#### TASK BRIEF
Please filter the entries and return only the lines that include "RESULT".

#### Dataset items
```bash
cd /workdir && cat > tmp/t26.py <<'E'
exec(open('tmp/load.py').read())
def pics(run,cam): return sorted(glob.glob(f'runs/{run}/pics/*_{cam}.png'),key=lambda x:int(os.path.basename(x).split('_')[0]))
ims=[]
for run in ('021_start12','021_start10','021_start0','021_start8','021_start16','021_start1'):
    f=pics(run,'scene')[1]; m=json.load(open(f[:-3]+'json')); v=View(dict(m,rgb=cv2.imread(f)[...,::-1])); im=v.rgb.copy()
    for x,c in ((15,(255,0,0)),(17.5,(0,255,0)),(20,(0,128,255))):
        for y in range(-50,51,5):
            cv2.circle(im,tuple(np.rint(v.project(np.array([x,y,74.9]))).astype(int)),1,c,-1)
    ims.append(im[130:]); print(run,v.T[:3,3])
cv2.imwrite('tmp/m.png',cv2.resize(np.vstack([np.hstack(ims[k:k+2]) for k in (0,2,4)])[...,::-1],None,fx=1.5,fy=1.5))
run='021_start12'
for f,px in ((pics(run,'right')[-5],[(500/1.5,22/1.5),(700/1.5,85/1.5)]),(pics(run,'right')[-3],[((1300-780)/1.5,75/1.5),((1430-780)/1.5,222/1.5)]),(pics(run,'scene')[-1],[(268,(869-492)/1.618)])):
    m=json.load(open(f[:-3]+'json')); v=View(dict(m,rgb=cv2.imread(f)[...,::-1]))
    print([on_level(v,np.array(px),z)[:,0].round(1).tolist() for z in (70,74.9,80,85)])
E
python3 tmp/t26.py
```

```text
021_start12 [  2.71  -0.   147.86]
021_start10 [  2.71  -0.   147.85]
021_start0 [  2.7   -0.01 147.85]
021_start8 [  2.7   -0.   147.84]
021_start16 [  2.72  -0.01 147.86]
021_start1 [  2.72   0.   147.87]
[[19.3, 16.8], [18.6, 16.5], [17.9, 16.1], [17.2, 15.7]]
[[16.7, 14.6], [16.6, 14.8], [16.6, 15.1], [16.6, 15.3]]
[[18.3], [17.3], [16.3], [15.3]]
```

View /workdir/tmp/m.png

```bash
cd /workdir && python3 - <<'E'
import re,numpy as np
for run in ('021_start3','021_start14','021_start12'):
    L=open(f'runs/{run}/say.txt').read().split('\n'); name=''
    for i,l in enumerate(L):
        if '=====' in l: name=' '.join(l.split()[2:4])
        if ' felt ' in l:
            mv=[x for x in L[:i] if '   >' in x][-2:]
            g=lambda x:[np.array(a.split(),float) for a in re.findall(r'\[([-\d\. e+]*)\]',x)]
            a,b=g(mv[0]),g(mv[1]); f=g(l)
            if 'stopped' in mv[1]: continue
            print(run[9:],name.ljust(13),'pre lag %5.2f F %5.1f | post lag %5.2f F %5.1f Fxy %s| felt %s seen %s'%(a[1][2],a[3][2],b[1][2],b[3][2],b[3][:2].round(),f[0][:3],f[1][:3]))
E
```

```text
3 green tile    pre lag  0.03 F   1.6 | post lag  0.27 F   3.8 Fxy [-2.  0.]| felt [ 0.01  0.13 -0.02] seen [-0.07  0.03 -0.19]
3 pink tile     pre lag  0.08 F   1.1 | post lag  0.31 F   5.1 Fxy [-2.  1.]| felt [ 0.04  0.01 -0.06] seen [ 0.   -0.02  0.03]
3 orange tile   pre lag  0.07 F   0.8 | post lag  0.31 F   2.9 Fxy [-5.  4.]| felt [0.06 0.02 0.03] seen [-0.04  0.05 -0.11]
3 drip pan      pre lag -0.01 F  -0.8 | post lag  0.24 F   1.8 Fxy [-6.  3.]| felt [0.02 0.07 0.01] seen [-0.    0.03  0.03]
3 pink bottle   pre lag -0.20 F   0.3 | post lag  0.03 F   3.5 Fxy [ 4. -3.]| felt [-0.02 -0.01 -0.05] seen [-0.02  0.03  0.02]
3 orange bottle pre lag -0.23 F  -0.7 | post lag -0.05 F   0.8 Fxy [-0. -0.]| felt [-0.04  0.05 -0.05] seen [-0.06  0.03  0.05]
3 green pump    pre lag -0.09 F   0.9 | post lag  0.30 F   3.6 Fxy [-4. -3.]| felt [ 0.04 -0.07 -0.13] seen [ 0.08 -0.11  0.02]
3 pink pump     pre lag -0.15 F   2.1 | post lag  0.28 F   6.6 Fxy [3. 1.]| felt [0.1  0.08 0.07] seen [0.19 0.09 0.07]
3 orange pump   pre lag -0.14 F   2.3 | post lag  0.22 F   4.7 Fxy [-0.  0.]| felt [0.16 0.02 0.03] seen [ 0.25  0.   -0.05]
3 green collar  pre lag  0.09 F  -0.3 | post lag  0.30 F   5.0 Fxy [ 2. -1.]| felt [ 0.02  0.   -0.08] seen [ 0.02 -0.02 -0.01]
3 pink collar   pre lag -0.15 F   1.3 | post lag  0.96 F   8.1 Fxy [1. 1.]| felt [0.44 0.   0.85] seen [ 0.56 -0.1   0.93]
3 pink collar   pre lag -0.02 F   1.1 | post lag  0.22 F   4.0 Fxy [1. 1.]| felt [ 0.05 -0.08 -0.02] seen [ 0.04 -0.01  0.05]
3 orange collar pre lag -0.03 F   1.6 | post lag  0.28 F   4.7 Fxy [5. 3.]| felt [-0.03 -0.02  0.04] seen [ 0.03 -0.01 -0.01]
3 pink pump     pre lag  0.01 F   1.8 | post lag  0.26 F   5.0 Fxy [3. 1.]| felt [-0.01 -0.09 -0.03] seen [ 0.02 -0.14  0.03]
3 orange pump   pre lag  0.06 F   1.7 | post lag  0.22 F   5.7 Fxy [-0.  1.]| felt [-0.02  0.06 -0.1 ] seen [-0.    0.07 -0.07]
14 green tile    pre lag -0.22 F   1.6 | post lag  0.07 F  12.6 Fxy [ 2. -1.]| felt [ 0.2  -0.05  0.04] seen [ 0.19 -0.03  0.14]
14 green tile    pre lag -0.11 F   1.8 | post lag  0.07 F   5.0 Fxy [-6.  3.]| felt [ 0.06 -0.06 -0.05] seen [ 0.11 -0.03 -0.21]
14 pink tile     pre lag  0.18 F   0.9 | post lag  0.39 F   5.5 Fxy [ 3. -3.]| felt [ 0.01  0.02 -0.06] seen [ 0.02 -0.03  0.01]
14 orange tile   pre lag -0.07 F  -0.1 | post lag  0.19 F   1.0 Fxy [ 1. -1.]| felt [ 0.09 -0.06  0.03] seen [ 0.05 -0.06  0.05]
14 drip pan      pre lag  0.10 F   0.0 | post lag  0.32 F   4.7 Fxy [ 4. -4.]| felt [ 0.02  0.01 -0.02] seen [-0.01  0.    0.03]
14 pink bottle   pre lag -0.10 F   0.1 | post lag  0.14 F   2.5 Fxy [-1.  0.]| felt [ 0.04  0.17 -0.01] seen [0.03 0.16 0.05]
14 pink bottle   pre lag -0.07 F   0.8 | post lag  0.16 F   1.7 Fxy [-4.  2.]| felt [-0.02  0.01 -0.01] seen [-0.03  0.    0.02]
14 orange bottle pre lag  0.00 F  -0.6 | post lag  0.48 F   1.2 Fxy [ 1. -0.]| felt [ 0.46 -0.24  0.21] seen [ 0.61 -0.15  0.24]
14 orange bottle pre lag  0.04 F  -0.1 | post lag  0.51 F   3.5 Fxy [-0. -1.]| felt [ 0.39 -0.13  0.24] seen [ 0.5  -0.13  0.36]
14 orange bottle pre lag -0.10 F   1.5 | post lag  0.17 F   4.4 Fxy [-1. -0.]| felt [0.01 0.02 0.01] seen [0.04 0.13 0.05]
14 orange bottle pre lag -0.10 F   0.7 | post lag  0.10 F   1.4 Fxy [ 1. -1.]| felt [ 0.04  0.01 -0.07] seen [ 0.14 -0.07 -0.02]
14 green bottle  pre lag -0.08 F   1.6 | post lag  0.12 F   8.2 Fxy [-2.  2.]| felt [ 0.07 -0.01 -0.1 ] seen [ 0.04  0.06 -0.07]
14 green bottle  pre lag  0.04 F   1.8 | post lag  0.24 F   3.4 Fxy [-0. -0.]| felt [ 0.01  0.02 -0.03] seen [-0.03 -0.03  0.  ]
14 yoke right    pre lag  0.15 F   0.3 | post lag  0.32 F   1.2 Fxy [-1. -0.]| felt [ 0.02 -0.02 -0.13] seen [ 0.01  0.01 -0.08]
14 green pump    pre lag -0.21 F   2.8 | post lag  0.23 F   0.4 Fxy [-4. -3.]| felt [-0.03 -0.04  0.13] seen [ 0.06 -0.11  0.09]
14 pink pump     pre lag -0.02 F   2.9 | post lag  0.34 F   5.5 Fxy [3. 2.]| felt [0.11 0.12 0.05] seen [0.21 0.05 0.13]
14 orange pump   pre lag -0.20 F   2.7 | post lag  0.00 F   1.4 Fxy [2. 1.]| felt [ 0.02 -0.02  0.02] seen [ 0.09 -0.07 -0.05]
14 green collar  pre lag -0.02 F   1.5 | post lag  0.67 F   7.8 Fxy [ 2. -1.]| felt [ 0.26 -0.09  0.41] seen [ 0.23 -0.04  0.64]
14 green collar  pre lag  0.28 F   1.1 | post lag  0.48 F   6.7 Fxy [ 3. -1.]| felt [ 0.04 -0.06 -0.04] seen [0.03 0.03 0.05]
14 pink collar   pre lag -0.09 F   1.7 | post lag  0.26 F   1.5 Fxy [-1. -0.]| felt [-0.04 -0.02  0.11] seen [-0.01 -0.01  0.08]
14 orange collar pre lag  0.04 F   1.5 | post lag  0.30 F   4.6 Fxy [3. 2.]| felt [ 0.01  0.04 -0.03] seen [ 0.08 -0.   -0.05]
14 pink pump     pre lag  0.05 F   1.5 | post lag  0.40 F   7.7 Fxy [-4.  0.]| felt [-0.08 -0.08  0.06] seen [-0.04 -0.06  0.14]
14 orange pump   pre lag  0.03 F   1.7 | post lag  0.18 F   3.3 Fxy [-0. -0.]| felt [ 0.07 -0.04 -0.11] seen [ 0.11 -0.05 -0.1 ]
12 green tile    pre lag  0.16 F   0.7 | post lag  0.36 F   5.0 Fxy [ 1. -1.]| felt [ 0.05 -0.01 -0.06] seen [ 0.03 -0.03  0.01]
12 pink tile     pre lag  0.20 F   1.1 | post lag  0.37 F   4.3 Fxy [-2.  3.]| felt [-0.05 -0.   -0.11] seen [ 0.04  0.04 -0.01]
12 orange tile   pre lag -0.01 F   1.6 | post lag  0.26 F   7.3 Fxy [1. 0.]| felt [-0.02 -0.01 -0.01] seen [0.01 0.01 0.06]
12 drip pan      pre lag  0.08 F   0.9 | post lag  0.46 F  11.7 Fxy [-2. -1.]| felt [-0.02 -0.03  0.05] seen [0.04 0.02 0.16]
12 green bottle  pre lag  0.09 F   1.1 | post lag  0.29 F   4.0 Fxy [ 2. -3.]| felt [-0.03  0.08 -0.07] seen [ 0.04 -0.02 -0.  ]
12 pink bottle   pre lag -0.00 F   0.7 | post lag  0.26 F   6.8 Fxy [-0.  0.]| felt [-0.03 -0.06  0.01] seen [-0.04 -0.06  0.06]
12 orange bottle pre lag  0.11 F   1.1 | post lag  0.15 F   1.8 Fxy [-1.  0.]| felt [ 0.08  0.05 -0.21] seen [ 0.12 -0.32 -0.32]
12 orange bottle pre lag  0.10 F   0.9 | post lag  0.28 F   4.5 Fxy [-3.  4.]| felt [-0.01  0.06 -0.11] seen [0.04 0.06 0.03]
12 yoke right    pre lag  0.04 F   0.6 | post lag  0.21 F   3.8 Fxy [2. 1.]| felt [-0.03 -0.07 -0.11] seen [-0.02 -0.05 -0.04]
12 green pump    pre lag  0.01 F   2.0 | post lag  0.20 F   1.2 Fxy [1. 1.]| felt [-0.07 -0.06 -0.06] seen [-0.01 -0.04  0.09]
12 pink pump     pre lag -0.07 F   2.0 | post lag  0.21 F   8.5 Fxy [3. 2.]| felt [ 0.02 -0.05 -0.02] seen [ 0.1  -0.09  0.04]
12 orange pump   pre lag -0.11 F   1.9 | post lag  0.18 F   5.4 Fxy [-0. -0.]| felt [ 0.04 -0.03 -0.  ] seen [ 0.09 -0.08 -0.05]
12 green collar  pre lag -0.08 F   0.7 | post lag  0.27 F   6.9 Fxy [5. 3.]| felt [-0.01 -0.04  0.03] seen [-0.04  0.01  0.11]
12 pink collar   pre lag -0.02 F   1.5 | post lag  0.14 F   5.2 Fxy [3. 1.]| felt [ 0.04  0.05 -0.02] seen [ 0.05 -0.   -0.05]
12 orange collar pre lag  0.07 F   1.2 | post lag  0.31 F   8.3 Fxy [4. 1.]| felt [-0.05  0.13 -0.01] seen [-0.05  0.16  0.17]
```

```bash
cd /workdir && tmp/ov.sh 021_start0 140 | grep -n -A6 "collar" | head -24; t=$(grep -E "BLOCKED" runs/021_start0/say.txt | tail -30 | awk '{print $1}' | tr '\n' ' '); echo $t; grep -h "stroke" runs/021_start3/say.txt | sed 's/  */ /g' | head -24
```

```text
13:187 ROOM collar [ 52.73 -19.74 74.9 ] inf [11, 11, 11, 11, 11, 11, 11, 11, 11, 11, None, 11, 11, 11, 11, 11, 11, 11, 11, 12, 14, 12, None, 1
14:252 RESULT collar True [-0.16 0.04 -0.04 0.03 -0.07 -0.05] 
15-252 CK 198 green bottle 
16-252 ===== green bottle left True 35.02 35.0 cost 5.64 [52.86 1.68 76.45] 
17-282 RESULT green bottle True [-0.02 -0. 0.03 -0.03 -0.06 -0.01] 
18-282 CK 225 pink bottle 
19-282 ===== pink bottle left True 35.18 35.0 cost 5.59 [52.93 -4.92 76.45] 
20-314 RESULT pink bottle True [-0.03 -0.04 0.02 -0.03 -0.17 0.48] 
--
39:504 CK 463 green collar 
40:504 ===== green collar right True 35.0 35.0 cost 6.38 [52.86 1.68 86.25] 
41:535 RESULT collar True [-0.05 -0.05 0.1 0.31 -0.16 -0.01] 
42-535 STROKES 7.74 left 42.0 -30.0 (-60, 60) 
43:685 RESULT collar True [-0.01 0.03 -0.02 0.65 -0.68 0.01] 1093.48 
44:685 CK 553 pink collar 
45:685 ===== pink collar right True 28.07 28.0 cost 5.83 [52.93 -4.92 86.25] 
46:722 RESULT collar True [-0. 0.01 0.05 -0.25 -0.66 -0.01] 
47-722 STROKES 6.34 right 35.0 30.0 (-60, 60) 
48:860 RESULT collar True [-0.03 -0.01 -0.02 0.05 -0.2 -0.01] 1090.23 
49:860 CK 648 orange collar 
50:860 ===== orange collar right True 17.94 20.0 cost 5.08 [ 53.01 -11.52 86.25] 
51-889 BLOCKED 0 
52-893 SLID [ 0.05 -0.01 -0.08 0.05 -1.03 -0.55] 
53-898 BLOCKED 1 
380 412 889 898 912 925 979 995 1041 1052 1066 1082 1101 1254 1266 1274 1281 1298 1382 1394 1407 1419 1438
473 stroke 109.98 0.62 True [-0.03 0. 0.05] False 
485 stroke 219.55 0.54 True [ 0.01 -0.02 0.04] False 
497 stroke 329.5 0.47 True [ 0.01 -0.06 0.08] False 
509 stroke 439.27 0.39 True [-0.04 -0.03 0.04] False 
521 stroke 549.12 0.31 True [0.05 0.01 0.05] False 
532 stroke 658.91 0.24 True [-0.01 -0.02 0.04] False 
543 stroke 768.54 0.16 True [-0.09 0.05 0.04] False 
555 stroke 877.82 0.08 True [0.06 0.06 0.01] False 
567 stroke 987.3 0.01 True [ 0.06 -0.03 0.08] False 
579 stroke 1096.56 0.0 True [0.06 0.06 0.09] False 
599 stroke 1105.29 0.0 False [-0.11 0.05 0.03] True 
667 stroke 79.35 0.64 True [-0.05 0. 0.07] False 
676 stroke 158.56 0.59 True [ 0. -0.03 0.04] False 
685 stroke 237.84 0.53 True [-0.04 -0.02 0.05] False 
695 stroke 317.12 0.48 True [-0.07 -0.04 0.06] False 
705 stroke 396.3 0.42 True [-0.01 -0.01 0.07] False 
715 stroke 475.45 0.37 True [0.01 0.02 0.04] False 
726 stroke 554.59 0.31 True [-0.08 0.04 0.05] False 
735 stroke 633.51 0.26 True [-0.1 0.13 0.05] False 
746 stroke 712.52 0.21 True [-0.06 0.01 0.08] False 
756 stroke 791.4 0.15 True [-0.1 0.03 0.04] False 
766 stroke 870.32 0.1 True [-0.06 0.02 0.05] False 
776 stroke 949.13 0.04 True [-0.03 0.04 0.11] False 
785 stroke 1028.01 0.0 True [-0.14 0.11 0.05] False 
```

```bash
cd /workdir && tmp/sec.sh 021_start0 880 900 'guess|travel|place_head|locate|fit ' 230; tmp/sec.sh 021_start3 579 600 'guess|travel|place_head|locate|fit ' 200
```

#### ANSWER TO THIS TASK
14:252 RESULT collar True [-0.16 0.04 -0.04 0.03 -0.07 -0.05] 
17-282 RESULT green bottle True [-0.02 -0. 0.03 -0.03 -0.06 -0.01] 
20-314 RESULT pink bottle True [-0.03 -0.04 0.02 -0.03 -0.17 0.48] 
41:535 RESULT collar True [-0.05 -0.05 0.1 0.31 -0.16 -0.01] 
43:685 RESULT collar True [-0.01 0.03 -0.02 0.65 -0.68 0.01] 1093.48 
46:722 RESULT collar True [-0. 0.01 0.05 -0.25 -0.66 -0.01] 
48:860 RESULT collar True [-0.03 -0.01 -0.02 0.05 -0.2 -0.01] 1090.23 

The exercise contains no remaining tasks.